Le phénomène de l’insécurité qui aujourd’hui, selon plus d’un, porte l’empreinte du pouvoir PHTK, inquiète divers secteurs de la vie nationale.

C’est en ce sens qu’à l’appel du Collectif 4 Décembre, plusieurs centaines de protestataires issus d’horizons divers ont foulé le macadam pour dénoncer la recrudescence de l’insécurité et les enlèvements en série enregistrés ces derniers jours.

Un groupe de personnes parti du Champ-de-mars s’est fusionné avec un autre venu du Carrefour de l’aéroport, longeant la route de Nazon, sillonnant diverses rues de la Capitale, dont Lalue, Chemin des Dalles et l’Avenue Charles Sumner, pour atteindre la destination finale: les abords du Ministère de la Justice et de la Sécurité Publique.

Les organisateurs de cette marche, Jean Robert Argant, coordonnateur du Collectif du 4 Décembre et le dirigeant de l’AUMOHD, Me Evel Fanfan, demandent aux autorités concernées de prendre leurs responsabilités en vue de ramener la paix sur le territoire.

Pour leur part, le professeur Josué Merielien, Jean Roody St-Juste et Etzer Jean Louis fustigent le comportement indifférent des dirigeants.

‘’Jovenel Moïse n’a ni la compétence ni la crédibilité pour mener la barque nationale ‘’, ont déclaré ces derniers.

Cette marche, à l’origine pacifique, a failli se transformer en manifestation antigouvernementale, car sur leur parcours beaucoup de protestataires ont exigé la démission de l’occupant du Palais national.

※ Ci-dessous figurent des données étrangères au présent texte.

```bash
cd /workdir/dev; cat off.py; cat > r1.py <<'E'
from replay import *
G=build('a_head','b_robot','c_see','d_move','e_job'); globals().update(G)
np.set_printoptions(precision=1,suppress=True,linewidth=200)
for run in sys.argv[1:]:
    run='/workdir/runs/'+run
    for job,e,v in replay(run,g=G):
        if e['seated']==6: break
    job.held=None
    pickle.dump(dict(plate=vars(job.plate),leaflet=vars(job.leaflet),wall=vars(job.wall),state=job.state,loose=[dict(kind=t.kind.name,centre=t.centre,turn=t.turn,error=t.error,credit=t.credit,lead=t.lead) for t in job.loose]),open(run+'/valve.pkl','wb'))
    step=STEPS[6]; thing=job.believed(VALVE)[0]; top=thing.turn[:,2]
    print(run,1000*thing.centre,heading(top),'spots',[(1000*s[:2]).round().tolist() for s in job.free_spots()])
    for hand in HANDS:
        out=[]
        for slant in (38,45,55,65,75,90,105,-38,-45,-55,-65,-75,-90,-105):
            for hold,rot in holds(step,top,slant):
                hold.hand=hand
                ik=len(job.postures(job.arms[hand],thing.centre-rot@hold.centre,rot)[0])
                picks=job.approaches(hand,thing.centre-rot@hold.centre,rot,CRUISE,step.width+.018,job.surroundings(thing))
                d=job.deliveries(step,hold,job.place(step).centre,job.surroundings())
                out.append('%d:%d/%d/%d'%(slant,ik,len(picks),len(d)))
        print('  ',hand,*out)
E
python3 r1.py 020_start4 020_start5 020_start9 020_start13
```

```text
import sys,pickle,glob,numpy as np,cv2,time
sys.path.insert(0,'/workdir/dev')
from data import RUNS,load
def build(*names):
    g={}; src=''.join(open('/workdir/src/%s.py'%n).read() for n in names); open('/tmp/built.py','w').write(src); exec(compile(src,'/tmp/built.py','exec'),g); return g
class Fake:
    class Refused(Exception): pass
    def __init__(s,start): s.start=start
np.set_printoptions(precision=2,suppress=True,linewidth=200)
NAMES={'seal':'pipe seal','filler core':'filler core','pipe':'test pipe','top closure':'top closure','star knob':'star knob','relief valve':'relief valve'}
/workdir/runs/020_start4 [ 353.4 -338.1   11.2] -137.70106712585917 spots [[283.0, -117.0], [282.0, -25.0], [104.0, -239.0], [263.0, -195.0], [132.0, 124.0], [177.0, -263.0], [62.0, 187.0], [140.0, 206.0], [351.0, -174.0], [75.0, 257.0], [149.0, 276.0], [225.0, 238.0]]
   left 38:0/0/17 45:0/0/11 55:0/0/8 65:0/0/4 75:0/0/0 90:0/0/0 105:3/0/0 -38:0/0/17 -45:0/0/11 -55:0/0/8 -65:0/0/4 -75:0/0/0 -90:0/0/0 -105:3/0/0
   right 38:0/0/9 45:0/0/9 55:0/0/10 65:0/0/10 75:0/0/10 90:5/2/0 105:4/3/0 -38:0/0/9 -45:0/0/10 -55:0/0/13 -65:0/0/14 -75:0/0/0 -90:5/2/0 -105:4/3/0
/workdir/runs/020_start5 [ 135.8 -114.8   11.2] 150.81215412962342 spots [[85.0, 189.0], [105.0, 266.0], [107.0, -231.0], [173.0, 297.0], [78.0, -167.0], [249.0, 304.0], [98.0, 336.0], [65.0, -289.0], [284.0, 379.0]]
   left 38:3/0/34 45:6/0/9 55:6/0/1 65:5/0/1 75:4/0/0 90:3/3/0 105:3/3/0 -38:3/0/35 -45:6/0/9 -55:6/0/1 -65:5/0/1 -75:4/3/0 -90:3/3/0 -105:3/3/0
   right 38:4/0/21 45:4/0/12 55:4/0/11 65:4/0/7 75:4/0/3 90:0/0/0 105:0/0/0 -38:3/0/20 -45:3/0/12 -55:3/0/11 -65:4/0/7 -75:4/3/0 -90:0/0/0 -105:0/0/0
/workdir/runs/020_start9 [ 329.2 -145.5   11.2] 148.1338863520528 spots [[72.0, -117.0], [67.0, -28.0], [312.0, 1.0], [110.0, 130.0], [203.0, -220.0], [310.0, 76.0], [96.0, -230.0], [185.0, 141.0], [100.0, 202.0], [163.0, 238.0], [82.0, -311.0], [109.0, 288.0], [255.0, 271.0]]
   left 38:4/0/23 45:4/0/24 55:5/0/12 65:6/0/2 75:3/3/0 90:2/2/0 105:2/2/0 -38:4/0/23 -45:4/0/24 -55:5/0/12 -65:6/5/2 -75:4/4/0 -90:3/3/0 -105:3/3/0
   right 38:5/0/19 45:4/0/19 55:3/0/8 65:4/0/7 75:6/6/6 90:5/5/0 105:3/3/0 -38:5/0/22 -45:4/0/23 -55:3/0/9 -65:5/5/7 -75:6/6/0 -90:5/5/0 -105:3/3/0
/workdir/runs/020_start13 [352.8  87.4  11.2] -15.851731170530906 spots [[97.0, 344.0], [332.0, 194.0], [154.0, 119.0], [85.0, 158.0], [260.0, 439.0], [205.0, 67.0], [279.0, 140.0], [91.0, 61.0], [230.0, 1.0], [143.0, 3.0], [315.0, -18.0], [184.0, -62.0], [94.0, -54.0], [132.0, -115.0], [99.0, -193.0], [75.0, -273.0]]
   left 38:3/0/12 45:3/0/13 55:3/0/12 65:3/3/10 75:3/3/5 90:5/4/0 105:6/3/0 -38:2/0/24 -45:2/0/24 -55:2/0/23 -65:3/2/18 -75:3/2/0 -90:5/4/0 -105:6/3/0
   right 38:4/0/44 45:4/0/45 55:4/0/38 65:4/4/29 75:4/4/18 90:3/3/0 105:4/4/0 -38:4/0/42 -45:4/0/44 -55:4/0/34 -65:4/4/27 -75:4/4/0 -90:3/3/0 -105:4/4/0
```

Il ont qualifié de diversion la recrudescence de l’insécurité dans le pays.

Tout au long de la marche, des protestataires ont érigé des barricades de pneus enflammés. Au moins 2 pare-brises de véhicules affectés au Service d’État ont été cassés. La police a fait usage de gaz lacrymogènes pour disperser un groupe de gens qui avait voulu modifier le parcours.

Comme prévu, à la fin de la marche les organisateurs ont remis une correspondance au Ministère de la Justice et de la Sécurité Publique.